Peel's reputation as an important DJ who broke unsigned acts into the mainstream was such that young hopefuls sent him an enormous number of records, CDs, and tapes. When he returned home from a three-week holiday at the end of 1986 there were 173 LPs, 91 12"s and 179 7"s waiting for him. In 1983 Alan Melina and Jeff Chegwin, the music publishers for then-unsigned artist Billy Bragg, drove to the Radio 1 studios with a mushroom biryani and a copy of his record after hearing Peel mention that he was hungry; the subsequent airplay launched Billy Bragg's career.[18]

Studio at Peel Acres

In addition to his Radio 1 show, Peel broadcast as a disc jockey on the BBC World Service, on the British Forces Broadcasting Service (John Peel's Music on BFBS) for 30 years, VPRO Radio3 in the Netherlands, YLE Radio Mafia in Finland, Ö3 in Austria (Nachtexpress), and on Radio 4U, Radio Eins (Peel ...), Radio Bremen (Ritz) and some independent radio stations around FSK Hamburg in Germany. As a result of his BFBS programme he was voted, in Germany, "Top DJ in Europe".

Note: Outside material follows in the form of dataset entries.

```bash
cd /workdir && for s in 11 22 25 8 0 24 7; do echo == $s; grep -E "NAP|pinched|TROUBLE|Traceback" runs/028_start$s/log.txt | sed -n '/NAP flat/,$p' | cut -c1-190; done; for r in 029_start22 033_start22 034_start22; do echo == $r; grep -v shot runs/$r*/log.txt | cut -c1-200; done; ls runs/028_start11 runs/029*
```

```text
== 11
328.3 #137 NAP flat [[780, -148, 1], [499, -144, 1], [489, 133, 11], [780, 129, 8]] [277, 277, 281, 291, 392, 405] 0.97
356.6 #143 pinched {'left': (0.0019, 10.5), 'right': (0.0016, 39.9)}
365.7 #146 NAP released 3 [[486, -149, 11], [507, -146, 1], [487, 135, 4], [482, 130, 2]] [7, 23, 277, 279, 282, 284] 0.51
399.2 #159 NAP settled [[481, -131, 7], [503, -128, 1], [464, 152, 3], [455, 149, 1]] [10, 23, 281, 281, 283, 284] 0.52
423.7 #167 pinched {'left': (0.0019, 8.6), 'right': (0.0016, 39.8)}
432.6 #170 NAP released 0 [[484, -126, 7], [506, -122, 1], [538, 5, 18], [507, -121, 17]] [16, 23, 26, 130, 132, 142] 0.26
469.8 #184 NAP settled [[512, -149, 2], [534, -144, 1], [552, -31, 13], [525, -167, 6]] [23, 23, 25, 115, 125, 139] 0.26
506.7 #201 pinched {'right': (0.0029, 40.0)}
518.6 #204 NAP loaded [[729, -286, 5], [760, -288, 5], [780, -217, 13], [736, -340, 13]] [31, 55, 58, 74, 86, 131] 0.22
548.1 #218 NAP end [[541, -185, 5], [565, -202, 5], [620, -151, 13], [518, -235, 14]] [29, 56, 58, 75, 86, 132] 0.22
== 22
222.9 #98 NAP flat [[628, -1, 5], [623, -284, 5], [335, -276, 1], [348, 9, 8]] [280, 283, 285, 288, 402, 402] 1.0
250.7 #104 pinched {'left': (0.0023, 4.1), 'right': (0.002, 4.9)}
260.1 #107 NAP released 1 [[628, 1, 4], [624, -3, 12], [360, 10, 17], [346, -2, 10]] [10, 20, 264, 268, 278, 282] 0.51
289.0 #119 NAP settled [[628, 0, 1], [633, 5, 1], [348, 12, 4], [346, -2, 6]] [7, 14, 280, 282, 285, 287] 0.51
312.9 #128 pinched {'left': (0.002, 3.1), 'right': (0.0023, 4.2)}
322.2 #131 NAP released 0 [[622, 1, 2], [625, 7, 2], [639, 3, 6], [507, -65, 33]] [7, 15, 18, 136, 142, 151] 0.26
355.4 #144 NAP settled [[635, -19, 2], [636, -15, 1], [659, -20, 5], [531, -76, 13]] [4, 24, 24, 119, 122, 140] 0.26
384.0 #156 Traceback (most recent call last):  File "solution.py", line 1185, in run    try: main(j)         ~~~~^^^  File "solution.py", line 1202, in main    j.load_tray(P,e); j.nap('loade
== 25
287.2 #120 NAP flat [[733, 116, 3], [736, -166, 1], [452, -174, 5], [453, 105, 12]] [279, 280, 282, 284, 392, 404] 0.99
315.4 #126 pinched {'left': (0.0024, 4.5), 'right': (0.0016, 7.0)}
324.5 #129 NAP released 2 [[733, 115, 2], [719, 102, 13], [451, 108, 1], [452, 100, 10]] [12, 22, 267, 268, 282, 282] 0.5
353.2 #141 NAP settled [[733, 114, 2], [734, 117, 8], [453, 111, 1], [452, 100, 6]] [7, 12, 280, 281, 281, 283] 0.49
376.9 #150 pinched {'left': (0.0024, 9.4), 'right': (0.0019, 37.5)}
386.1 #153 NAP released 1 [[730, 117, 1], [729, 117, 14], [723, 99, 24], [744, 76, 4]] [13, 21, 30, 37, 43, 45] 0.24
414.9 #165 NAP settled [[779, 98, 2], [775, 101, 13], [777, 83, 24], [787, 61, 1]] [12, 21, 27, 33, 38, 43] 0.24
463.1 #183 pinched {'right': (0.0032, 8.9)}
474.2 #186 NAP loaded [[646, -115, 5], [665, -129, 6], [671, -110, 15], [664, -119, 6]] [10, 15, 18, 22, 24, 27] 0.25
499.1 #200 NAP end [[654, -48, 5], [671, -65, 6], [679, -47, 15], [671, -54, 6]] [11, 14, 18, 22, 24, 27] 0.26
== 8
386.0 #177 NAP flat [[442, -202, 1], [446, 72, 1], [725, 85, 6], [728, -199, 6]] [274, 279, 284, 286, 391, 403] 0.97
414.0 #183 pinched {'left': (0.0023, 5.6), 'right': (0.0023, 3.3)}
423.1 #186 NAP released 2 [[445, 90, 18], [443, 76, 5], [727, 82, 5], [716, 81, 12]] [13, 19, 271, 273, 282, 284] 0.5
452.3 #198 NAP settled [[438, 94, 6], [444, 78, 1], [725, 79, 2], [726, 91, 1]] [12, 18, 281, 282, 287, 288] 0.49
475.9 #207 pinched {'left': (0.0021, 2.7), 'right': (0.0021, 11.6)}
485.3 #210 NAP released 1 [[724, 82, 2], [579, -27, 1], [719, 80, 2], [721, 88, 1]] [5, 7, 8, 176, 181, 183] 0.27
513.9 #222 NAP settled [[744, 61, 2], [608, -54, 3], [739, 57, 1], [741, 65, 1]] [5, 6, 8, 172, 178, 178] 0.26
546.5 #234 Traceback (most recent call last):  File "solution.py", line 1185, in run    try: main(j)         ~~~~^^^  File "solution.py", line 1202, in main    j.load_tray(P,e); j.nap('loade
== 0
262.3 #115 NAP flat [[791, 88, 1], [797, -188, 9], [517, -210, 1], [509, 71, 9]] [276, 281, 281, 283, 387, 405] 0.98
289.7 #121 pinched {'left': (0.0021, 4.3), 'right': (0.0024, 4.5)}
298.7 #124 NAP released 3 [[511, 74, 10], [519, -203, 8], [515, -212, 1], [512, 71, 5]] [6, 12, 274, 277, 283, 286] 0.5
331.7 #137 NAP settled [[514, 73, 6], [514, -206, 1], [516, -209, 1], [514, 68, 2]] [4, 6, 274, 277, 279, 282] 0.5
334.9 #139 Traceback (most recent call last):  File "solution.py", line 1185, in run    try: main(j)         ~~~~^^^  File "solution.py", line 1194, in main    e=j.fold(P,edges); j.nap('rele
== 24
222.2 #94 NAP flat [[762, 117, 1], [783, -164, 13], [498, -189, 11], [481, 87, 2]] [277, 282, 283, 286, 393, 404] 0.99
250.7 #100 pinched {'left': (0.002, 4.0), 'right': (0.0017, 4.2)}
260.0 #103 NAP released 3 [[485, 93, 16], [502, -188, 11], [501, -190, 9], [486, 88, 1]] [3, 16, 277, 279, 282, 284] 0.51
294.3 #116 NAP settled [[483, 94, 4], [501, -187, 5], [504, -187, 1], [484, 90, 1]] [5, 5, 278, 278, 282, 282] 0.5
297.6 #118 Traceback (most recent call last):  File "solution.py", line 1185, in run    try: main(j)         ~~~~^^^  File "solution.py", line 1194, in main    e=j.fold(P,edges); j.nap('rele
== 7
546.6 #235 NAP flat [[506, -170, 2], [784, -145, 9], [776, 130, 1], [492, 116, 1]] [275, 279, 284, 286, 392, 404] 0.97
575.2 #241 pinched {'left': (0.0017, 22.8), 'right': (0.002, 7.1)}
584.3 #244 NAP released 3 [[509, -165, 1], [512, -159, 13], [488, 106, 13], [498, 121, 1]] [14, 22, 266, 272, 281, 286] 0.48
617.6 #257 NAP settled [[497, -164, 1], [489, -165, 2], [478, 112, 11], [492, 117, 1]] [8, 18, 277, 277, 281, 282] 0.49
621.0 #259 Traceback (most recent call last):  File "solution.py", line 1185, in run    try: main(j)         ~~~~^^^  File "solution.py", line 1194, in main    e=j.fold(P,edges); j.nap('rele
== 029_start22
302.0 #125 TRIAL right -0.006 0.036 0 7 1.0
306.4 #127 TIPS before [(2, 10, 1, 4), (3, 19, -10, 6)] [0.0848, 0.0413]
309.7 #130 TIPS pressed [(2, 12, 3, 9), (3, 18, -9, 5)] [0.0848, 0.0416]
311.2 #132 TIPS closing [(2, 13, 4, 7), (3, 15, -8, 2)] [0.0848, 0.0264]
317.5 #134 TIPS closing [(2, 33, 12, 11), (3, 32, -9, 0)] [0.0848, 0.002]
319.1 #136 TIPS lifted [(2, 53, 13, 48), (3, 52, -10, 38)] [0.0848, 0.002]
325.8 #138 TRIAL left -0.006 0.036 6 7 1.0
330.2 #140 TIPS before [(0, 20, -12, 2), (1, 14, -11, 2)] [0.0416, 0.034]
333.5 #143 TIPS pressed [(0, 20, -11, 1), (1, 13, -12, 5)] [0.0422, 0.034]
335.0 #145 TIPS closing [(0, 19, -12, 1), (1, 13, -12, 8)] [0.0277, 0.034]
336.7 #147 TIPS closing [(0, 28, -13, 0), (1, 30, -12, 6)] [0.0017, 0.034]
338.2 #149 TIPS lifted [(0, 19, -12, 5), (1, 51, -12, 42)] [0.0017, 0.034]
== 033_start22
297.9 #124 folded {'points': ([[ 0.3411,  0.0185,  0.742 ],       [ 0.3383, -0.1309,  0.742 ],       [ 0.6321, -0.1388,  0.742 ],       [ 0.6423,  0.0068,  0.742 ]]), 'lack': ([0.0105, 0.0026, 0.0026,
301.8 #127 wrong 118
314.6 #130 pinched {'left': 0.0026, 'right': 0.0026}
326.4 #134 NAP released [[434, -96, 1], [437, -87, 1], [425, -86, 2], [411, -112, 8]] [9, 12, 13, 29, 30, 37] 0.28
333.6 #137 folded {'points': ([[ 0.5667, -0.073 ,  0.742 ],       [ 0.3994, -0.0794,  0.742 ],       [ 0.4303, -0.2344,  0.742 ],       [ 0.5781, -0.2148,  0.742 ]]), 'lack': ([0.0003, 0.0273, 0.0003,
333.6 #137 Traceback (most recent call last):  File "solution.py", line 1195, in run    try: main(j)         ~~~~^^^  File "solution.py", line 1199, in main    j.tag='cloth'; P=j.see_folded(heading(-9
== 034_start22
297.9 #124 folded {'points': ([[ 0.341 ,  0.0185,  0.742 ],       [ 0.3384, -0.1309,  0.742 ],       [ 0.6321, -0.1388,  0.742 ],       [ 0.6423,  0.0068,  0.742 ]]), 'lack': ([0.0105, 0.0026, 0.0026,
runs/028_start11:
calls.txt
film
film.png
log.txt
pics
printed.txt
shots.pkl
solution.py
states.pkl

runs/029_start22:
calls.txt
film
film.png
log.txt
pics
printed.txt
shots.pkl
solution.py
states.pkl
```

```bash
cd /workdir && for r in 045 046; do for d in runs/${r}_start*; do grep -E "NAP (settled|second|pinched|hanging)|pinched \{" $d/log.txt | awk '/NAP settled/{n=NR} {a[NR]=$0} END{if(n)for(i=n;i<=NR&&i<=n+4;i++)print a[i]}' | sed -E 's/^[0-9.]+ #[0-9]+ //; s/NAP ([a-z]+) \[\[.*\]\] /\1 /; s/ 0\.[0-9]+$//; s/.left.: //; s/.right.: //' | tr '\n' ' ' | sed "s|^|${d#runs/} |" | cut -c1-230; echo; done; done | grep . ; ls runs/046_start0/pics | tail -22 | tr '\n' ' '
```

Peel was an occasional presenter of Top of the Pops on BBC1 from the late 1960s until the 1990s, and in particular from 1982 to 1987 when he appeared regularly. In 1971 he appeared not as presenter but performer, alongside Rod Stewart and the Faces, pretending to play mandolin on "Maggie May".[19] He often presented the BBC's television coverage of music events, notably the Glastonbury Festival.

Later years

Between 1995 and 1997, Peel presented Offspring, a show about children, on BBC Radio 4. In 1998, Offspring grew into the magazine-style documentary show Home Truths. When he took on the job presenting the programme, which was about everyday life in British families, Peel requested that it be free from celebrities, as he found real-life stories more entertaining. Home Truths was described by occasional stand-in presenter John Walters as being "about people who had fridges called Renfrewshire". Peel also made regular contributions to BBC Two's humorous look at the irritations of modern life Grumpy Old Men. His only appearances in an acting role in film or television were in Harry Enfield's Smashie and Nicey: The End of an Era as John Past Bedtime, and in 1999 as a "grumpy old man who catalogues records" in the film Five Seconds to Spare. However, he had provided narration for others.[20]

He appeared as a celebrity guest on a number of TV shows, including This Is Your Life (1996, BBC),[21] Travels With My Camera (1996, Channel 4 TV) and Going Home (2002, ITV TV), and presented the 1997 Channel 4 series Classic Trains.[22] He was also in demand as a voice-over artist for television documentaries, such as BBC One's A Life of Grime.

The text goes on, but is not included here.